Produksi batubara Indonesia 88,34 juta ton per tahun dan sekitar 35 persennya dari Kaltim. Kalimantan Timur punya peluang untuk mengolah batubara menjadi metanol. Hilirisasi batubara itu bisa mendukung program biodiesel pemerintah sebab di dalam biodiesel mengandung 10 persen metanol.
”Hilirisasi batubara menjadi metanol sangat mungkin dilakukan. Kebutuhan metanol Indonesia saat ini diperkirakan 1,2 juta ton per tahun dan hanya dipenuhi dari 1 produsen dengan kapasitas produksi 660.000 ton per tahun,” ujar Tutuk.
Ekonomi hijau
Kaltim juga dinilai perlu bergerak cepat untuk melaksanakan ekonomi hijau yang mampu meningkatkan kesejahteraan masyarakat dan kesetaraan sosial, sekaligus mengurangi risiko kerusakan lingkungan. Koordinasi pemerintah pusat dan pemerintah daerah perlu ditingkatkan.
Deputi Perencanaan Penanaman Modal Badan Koordinasi Penanaman Modal RI Nurul Ichwan mengatakan, ada empat sektor yang masih bisa dikembangkan di Kaltim. Selain sektor migas dan batubara, ada sektor agroindustri, pariwisata, serta infrastruktur dan energi.

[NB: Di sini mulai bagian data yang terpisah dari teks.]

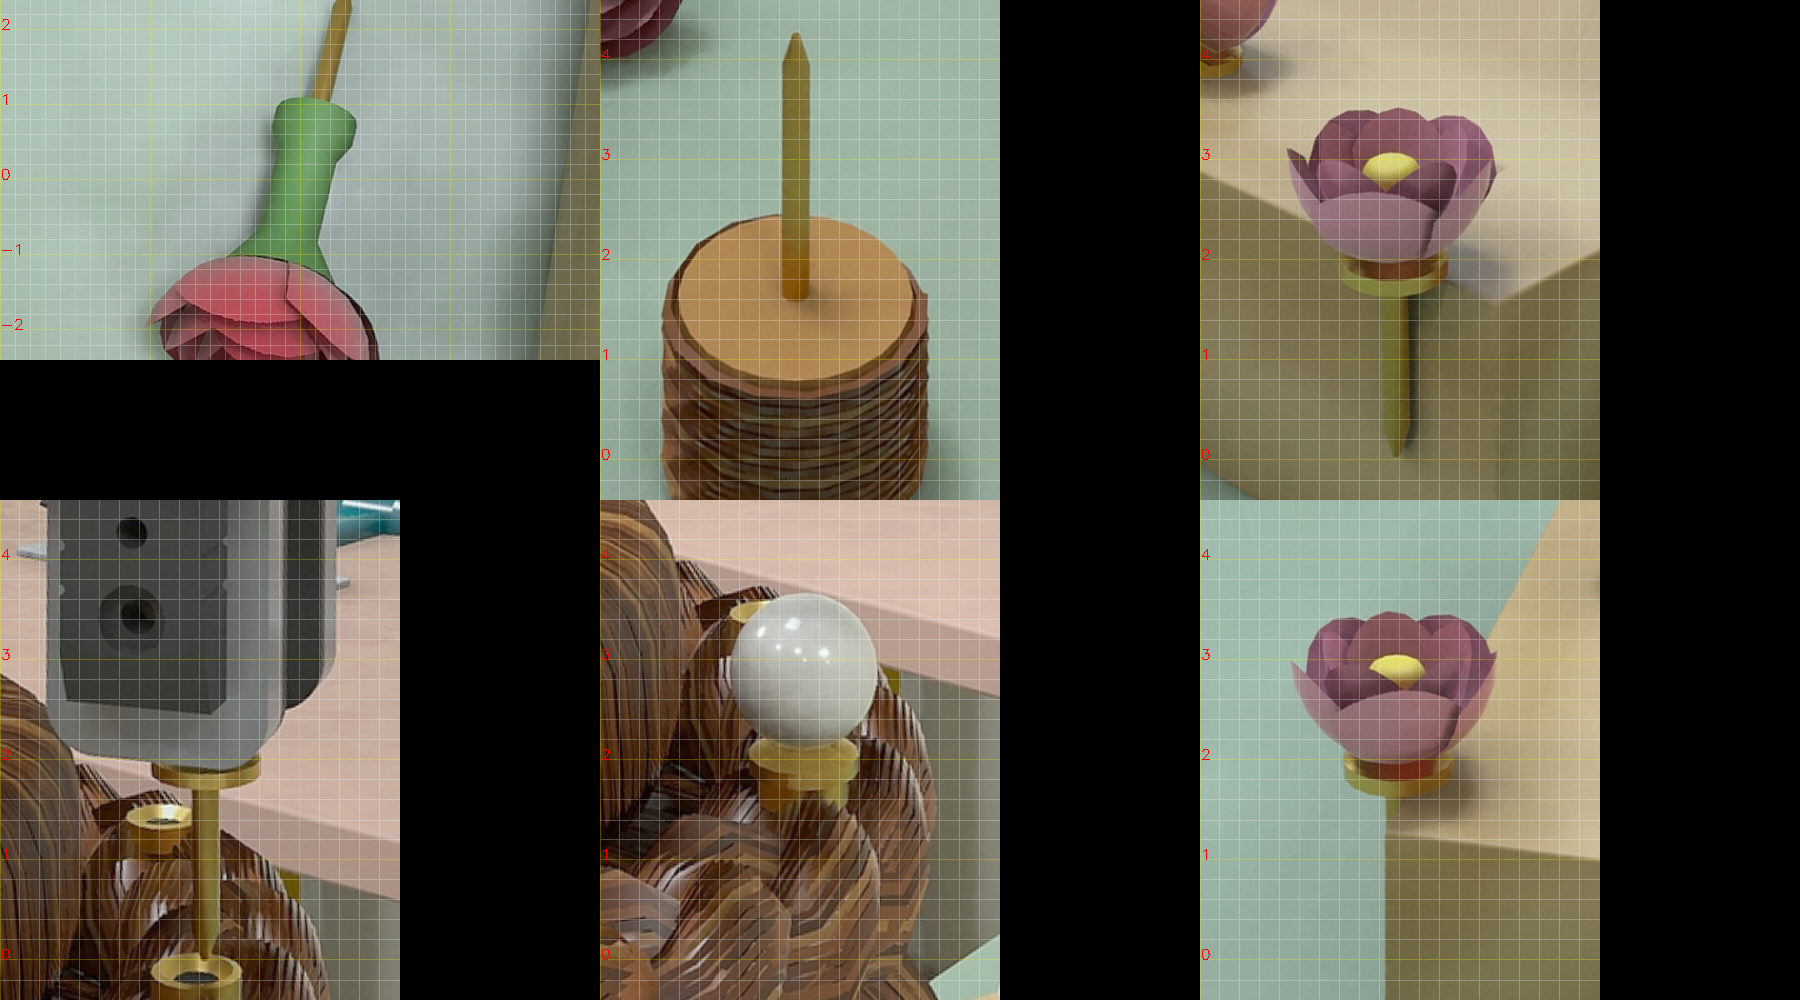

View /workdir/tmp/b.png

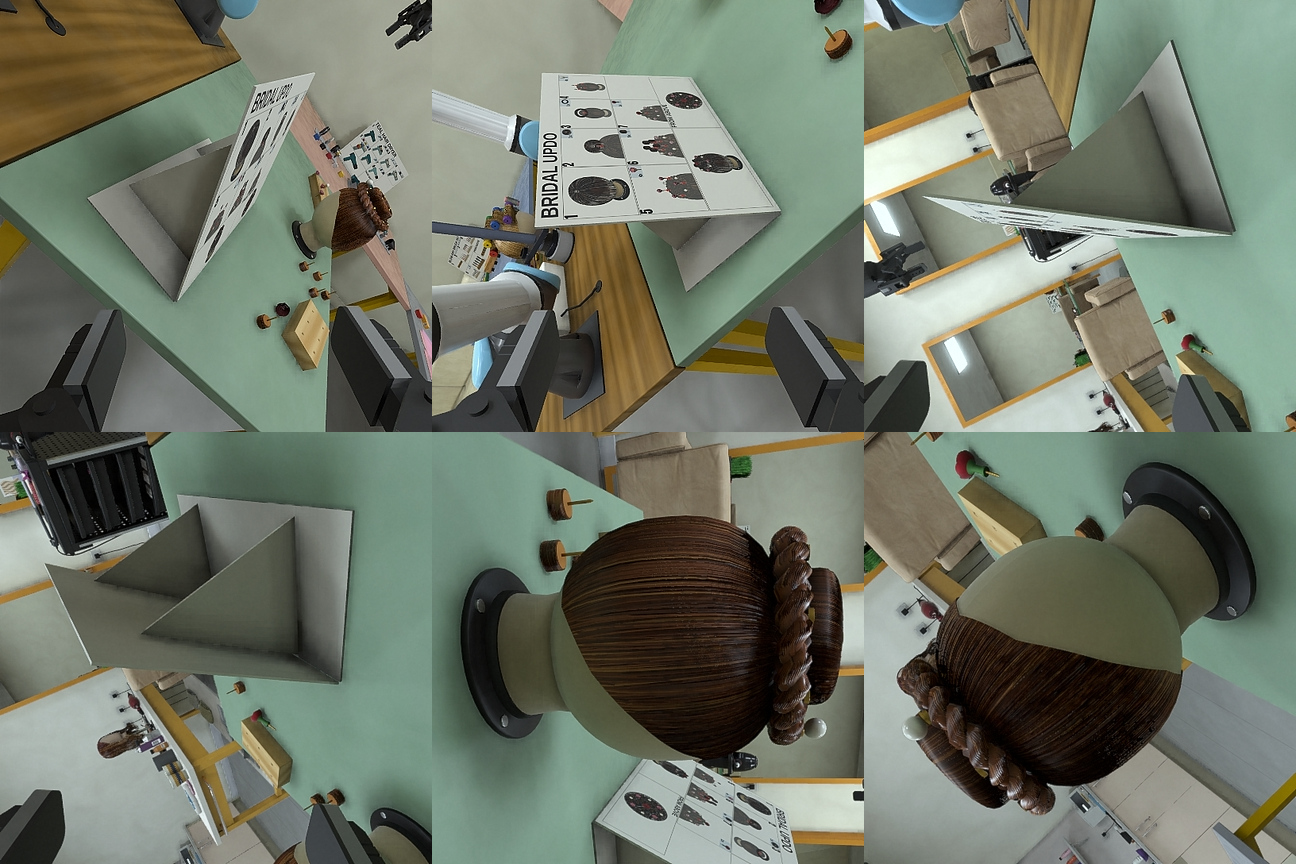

Pertanian dan perkebunan dengan komoditas unggulan kelapa sawit, kayu, kakao, dan karet bisa dimaksimalkan dengan membuka peluang investasi pengembangan kluster pangan dan industri pengolahan. Di sektor pariwisata, saat ibu kota negara resmi dipindah ke Kaltim, bisa berkembang dengan banyaknya kunjungan dari luar daerah.
Hal itu perlu juga didukung dengan pengembangan infrastruktur, seperti bandara, pelabuhan, dan jalan. Untuk infrastruktur listrik, Kaltim juga didorong untuk mengembangkan pembangkit listrik tenaga air yang ramah lingkungan dengan adanya Sungai Mahakam.
”Pekerjaan rumah paling seriusnya adalah sejauh mana pemerintah pusat dan pemerintah daerah siap menciptakan perubahan. Harus punya peraturan yang menuntun pengusaha dan masyarakat secara luas agar bisa mendukung industri hilir yang ramah lingkungan dan punya nilai tambah,” ujar Ichwan.
Kepala Badan Perencanaan Pembangunan Daerah Kaltim Aswin mengatakan, upaya transformasi ekonomi telah dilakukan Pemprov Kaltim dengan menekankan upaya hilirisasi produk dan peningkatan nilai tambah sumber daya alam dalam Rencana Pembangunan Jangka Menengah Daerah 2019-2023. Sektor lain, seperti pariwisata juga tengah diupayakan.
Namun, integrasi proses hulu hingga hilir belum optimal. Salah satunya, belum terintegrasinya pendidikan vokasi dengan kebutuhan tenaga kerja industri. Ke depannya, Kaltim akan menyelesaikan tantangan-tantangan itu dengan bersinergi dengan pemerintah pusat.
Pekerjaan rumah paling seriusnya adalah sejauh mana pemerintah pusat dan pemerintah daerah siap menciptakan perubahan.
Di sektor pariwisata, Kabupaten Berau memiliki potensi pariwisata pantai dan pulau-pulau kecil. Namun, ada beberapa bagian yang menjadi kewenangan pemerintah pusat sehingga Pemprov Kaltim tak bisa leluasa melakukan pengembangan.
”Sebagian pulau tidak menjadi kewenangan pemerintah pusat. Di Pulau Derawan misalnya, kami ingin membangun turap karena ada bangunan yang rusak, tetapi itu bukan kewenangan kami. Komunikasi dan koordinasi ke depannya akan diperkuat,” kata Aswin.